Erwin Mortier

Toon alleen recensies op Leestafel van Erwin Mortier in de categorie:
Erwin Mortier op internet:
 

Godenslaap Godenslaap


Dit is zo'n boek waar je eigenlijk niets over moet zeggen. Je moet het stilzwijgend aan iemand geven zodat diegene het zelf kan ervaren. Maar toch heb je ook de neiging om tegen iedereen te zeggen: "Dit boek moet je lezen." Hieronder een poging om weer te geven waarom.

Het is het verhaal van een zeer oude vrouw, Helène. Lopen kan ze niet meer. Ze wordt thuis voornamelijk verzorgd door de vriendelijke Rachida.

"Ik ben ook blij dat Rachida mijn lijf ontziet wanneer ze me uit mijn nachtkleed bevrijdt, dat ze even routineus mijn knoken van armen uit mijn mouwen trekt en mijn hoofd de dagelijkse baring uit de nauwe halsopening van mijn onderhemd zo zacht mogelijk laat ondergaan, terwijl die andere, die zoutzuil, er altijd in slaagt me met mijn eigen ledematen te molesteren."

Rachida haalt voor haar het schrift uit de kast, zorgt voor voldoende schrijfmateriaal en maakt dat Hélène comfortabel zit zodat zij verder kan schrijven aan haar levensverhaal.

Hélène had een haat-liefde verhouding met Marianne, haar moeder. Ze verafschuwde het keurige stramien waarin ze door haar moeder (van Franse komaf) gedwongen werd.

"Vrouwen vormden van dat alles het blazoen, het bladstille boegbeeld, en ik vervloekte het. Volksvrouwen als Emilie genoten meer bewegingsruimte, de vrijheid der betekenislozen, dan wij, precieuze jongedames uit de burgerij, gedoemd tot een bestaan als menselijk kunstboeket; kleurrijk, sierlijk en stofvrij onder een glazen stolp om onze maagdelijke tint niet te bederven.
Mijn manier om aan het vacuüm te ontsnappen bestond uit lezen en schrijven."

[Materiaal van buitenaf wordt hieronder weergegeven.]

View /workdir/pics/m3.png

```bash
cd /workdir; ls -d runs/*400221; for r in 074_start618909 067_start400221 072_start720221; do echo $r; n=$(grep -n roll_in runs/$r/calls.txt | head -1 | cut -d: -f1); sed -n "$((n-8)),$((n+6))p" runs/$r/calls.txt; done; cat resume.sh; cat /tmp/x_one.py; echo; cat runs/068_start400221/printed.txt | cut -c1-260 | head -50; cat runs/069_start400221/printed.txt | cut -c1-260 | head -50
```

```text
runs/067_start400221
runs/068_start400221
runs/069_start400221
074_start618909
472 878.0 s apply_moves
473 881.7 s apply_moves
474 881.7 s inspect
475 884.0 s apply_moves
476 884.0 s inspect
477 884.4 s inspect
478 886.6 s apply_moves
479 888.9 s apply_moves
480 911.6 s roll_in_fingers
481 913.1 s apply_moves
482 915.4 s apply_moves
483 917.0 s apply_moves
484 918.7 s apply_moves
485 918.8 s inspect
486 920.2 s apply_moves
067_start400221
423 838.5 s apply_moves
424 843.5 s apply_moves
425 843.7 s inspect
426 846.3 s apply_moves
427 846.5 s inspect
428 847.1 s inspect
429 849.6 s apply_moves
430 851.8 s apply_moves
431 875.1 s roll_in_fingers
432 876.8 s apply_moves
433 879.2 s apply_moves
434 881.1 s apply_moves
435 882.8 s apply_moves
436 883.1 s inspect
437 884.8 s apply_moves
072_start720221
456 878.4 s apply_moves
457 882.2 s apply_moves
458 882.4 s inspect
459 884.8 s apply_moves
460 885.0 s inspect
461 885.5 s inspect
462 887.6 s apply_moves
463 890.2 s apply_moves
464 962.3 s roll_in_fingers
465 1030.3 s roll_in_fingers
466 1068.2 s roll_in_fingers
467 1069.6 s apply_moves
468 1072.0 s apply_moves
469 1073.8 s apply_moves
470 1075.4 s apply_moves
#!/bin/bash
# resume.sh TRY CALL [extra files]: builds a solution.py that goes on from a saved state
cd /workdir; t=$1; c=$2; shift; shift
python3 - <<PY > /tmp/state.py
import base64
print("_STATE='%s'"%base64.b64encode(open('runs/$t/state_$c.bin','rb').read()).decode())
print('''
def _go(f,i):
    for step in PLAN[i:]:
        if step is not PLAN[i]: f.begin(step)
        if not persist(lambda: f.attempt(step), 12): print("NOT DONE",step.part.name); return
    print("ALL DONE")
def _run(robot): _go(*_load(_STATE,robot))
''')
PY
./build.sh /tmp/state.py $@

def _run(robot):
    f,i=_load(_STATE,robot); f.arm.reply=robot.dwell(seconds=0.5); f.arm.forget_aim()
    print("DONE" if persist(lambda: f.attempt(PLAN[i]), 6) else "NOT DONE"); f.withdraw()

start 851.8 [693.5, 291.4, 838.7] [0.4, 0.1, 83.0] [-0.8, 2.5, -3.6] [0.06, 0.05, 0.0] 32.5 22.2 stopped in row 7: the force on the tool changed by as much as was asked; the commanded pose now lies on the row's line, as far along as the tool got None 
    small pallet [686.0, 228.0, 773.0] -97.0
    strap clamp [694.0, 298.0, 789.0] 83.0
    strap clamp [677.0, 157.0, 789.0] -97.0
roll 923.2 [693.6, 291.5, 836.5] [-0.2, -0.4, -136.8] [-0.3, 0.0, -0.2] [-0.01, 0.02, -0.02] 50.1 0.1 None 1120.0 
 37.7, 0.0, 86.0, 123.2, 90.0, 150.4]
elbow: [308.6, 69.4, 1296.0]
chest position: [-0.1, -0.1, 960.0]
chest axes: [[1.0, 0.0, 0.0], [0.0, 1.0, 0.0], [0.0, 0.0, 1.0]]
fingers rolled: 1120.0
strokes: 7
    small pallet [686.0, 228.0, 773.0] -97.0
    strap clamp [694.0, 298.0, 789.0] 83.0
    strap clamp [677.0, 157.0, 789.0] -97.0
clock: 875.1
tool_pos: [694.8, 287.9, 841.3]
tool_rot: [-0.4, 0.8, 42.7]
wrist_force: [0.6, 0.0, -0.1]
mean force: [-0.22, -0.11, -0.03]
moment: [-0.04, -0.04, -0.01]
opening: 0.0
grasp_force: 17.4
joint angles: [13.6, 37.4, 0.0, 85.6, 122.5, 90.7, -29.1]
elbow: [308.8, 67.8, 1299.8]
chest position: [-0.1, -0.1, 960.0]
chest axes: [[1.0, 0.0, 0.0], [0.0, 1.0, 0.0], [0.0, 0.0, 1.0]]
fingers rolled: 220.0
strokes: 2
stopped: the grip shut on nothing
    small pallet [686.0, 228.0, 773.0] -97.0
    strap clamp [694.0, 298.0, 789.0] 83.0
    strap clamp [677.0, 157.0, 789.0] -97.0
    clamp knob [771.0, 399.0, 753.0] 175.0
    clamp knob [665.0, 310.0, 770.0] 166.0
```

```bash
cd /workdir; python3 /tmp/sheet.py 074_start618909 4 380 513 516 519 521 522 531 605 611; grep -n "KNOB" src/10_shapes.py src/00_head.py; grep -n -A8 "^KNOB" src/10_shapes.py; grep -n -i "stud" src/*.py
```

Ze was een denker, zat boordevol vragen. Haar moeder was de nuchterheid zelf. De dingen waren zoals ze waren.

"Ze noemde mij in mijn vlegeljaren een geboren dichteres omwille van mijn vragen, en het was geen compliment."


Dichters waren schijnatleten. In lezen en schrijven mocht ze zich niet verliezen. Maar ze deed het toch, haar leven lang. Edgar, de oudere broer, en Emilie, de huishoudelijk hulp, genieten veel meer vrijheid, tot grote ergernis van Hélène. Met haar vader heeft ze een zeer warme, nauwe band.

Elk jaar brengt het gezin de zomer door in Noord-Frankrijk, bij de broer van moeder. Zo ook die zomer van 1914. Eind juni vertrokken moeder, Edgar en Hélène met de trein, vader zou hen eind juli achterna komen. Onderweg horen ze op een station dat de Oostenrijkse kroonprins en zijn vrouw vermoord zijn. Het 'voorval' wordt tijdens het avondeten besproken. Oom is lichtelijk bezorgd maar meer ook niet. Van alle knechten die hen die avond verwelkomden zou, nog geen half jaar later, een op de drie dood zijn. Moeder en dochter kunnen niet meer terug naar België, Edgar gaat het leger in. Vader zien ze pas na de oorlog weer.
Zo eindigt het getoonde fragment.